Título: Servidão, vantagem comparativa?
Autor: Rolf Kuntz
Fonte: O Estado de São Paulo, 12/05/2005, Economia, p. B2

Quase um século e meio depois da Guerra de Secessão nos Estados Unidos e 117 anos depois da assinatura da Lei Áurea no Brasil, o combate ao trabalho forçado permanece como uma das prioridades da Organização Internacional do Trabalho (OIT). A boa novidade para os brasileiros é que seu país aparece como um bom exemplo, "merecedor de destaque", no relatório divulgado nesta quarta-feira pela OIT em Genebra. O governo federal, segundo o informe, vem agindo com maior eficiência para eliminar o trabalho forçado. A libertação de 4.932 trabalhadores em 2003 e a abertura de 633 investigações entre fevereiro de 2003 e maio de 2004 são indicadores desse esforço.

O cenário mundial é humilhante. Há pelo menos 12,3 milhões de pessoas sujeitas a trabalho forçado em todo o mundo, de acordo com o relatório. A exploração de homens, mulheres e crianças vítimas de tráfico gera um lucro anual estimado em US$ 32 bilhões. Nenhuma região está livre dessa mancha: há 360 mil pessoas escravizadas no mundo industrializado, 660 mil na África Subsaariana, 9,5 milhões na região da Ásia-Pacífico, 1,3 milhão na América Latina e no Caribe, segundo o estudo. Quase metade do lucro gerado pelo tráfico é obtido no mundo rico: US$ 15,5 bilhões.

A servidão é a forma principal do trabalho forçado na Ásia-Pacífico, envolve 8,1 milhões de pessoas e é encontrado principalmente, de acordo com o informe, na Índia, no Nepal e no Paquistão. As vítimas são mantidas em condição servil principalmente pelo endividamento. Os dados sobre a China são escassos. O estudo menciona a migração do campo para as cidades como uma das fontes principais de trabalho forçado na economia chinesa, mas há pouco espaço dedicado ao tema, provavelmente por ser difícil o acesso a informações.
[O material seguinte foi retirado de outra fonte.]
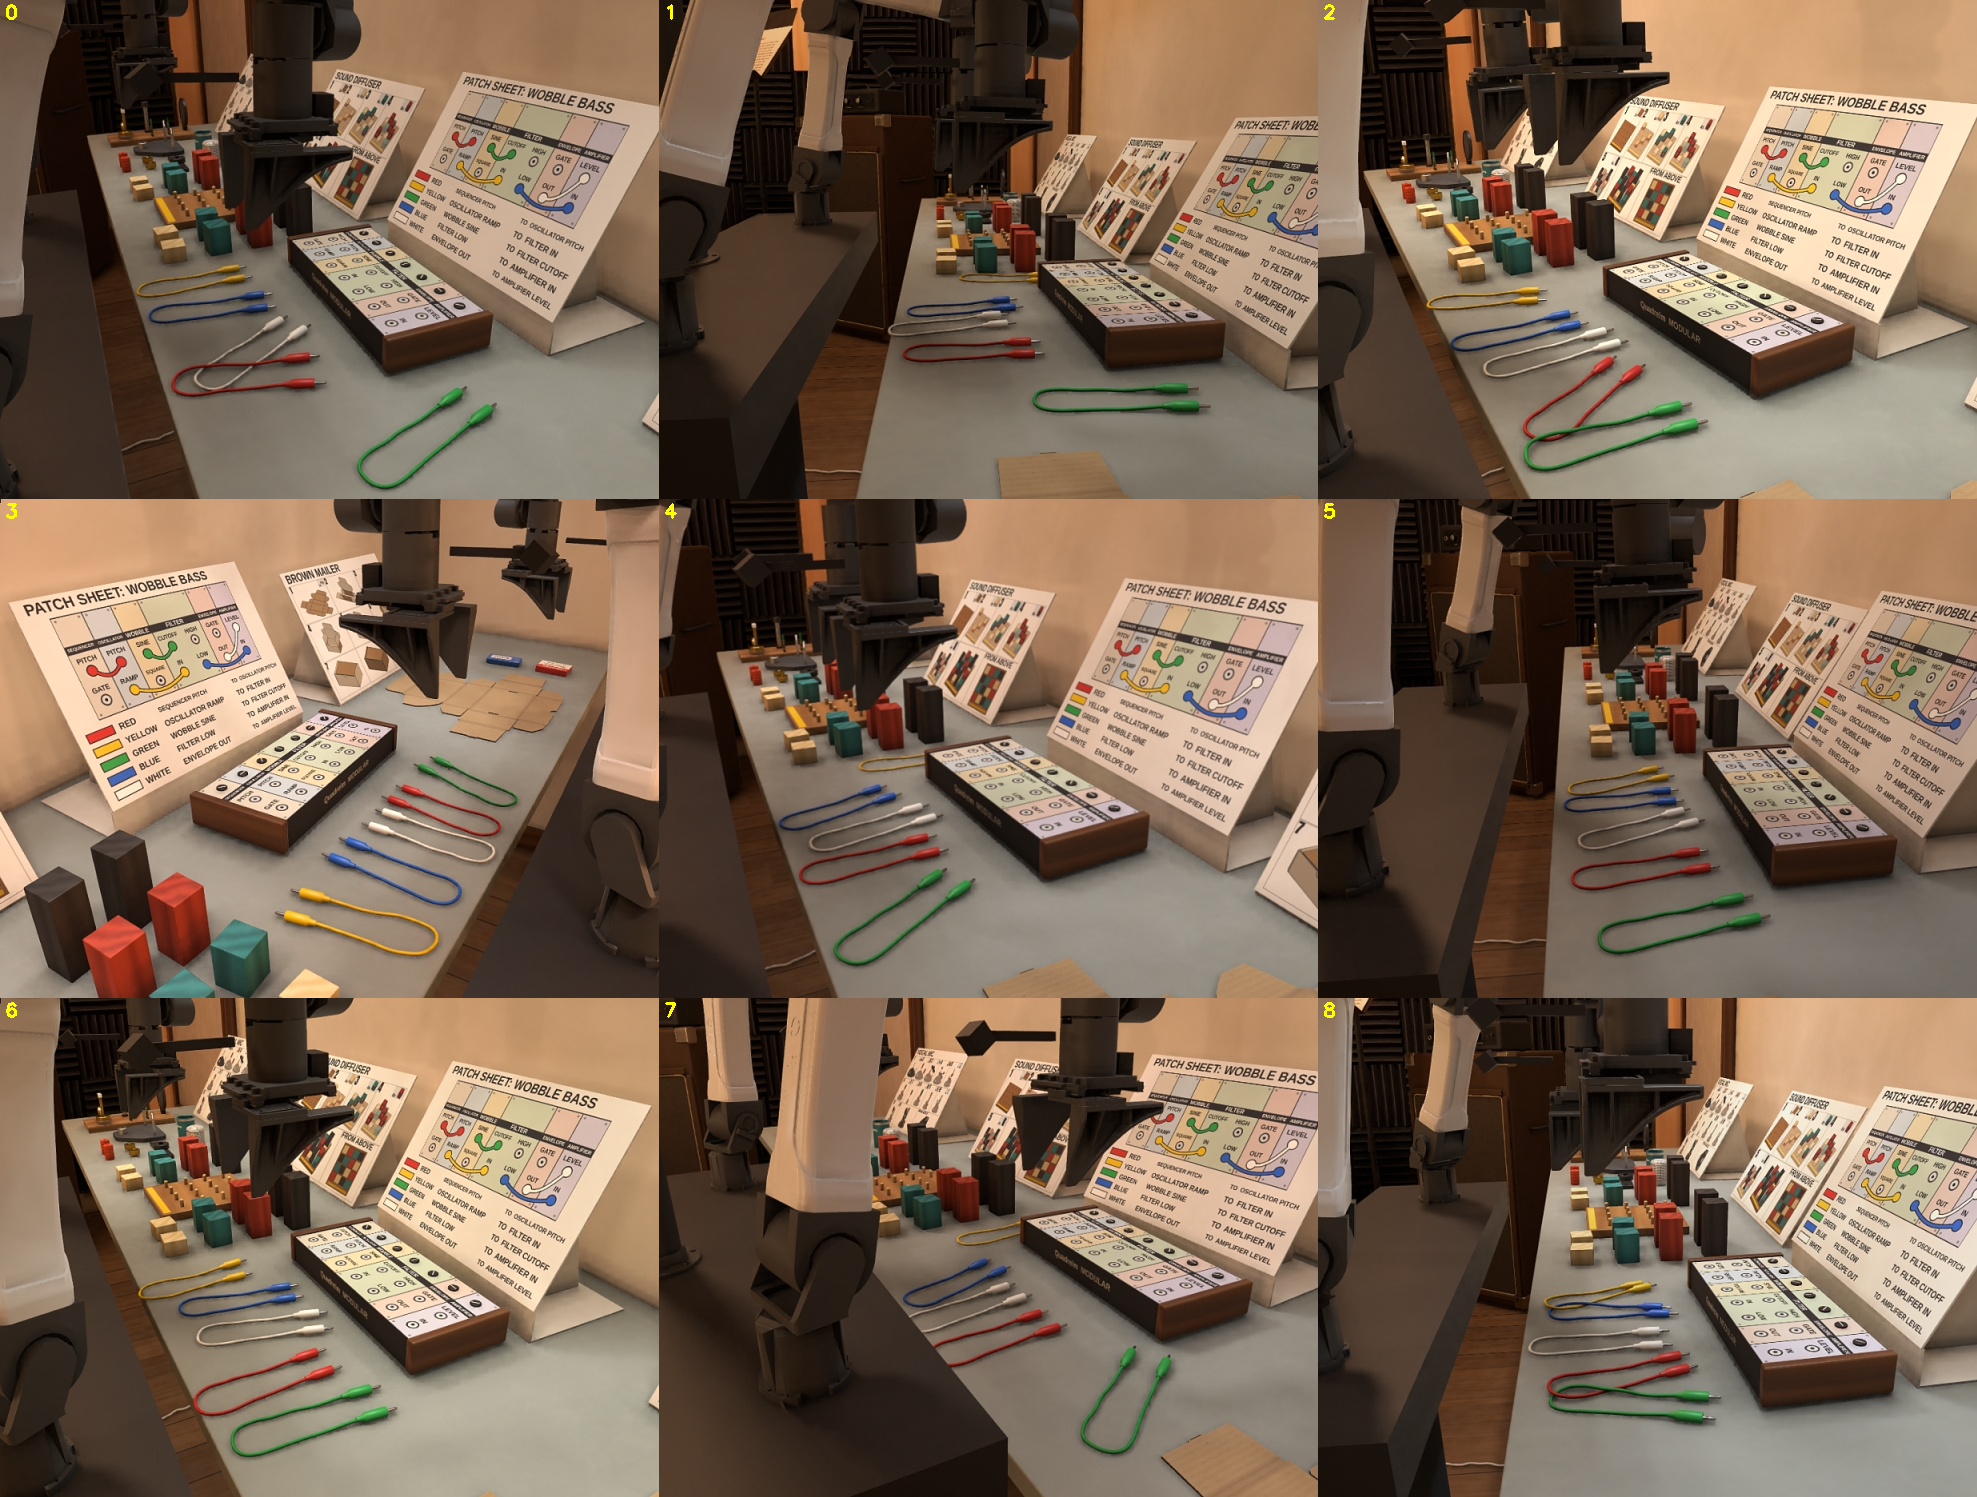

Não está claro, no relatório, até que ponto a exploração do trabalho nas "sweatshops", fábricas onde se trabalha até 15 horas por dia, 7 dias por semana, é levada em conta na avaliação do trabalho servil chinês. A questão não é simples, porque a superexploração do trabalho nas indústrias chinesas é em parte facilitado pela grande oferta de mão-de-obra. Dessa perspectiva, a baixa remuneração e as condições desfavoráveis são atribuíveis a uma característica do mercado.

Mas o mercado é apenas parte da resposta. As leis trabalhistas chinesas têm pouca eficácia, o sindicalismo não é livre e as manifestações de protesto, quando não sufocadas no interior das empresas, acabam sendo, com freqüência, punidas severamente pelas autoridades.

O site da organização China Labour Watch, com sede nos Estados Unidos, apresenta dados interessantes levantados com meios próprios e também reportagens publicadas pela imprensa internacional. As informações mostram que há algo mais, no baixíssimo custo da mão-de-obra chinesa, do que a mera vantagem comparativa de um país com um grande exército industrial de reserva.

Os negociadores do Brasil e de outros países em desenvolvimento vêm resistindo à inclusão das chamadas cláusulas sociais nos acordos internacionais de comércio. Cláusulas desse tipo, segundo argumentam, podem ser utilizadas como instrumentos protecionistas pelos governos do mundo rico. A oposição dos sindicatos americanos à aprovação do acordo entre seu país e o centro-americanos mostra que o perigo não é imaginário.

Mão-de-obra barata pode ser uma vantagem comparativa legítima, no comércio internacional, desde que respeitados certos valores consagrados internacionalmente, como a liberdade pessoal e a liberdade de organização. O grande problema, numa negociação, é determinar as condições mínimas que todo país deva observar e garantir que nenhum requisito adicional seja alegável como base para uma ação defensiva.

O crescente peso da China, do Paquistão e de várias economias da Ásia no comércio internacional pode justificar um novo enfoque do assunto pelos governos do Brasil e de outros emergentes.

O governo brasileiro vem-se esforçando, há vários anos, para eliminar a vergonha do trabalho forçado em alguns bolsões de sua agropecuária, especialmente na região Amazônica. Essa mancha política e moral é sobretudo um fator de risco para um agronegócio que já mostrou seu poder de competição. Quanto mais limpas as suas condições de produção, mais seguro será o status do Brasil no mercado internacional.

No caso da indústria, o interesse objetivo do Brasil é que a China e outros países da Ásia adotem padrões trabalhistas mais parecidos com os do Ocidente - e que esses padrões sejam cobráveis internacionalmente. Traduzir esse interesse em ação política é um problema aberto. Apressar-se no reconhecimento da China como economia de mercado não parece o passo mais acertado.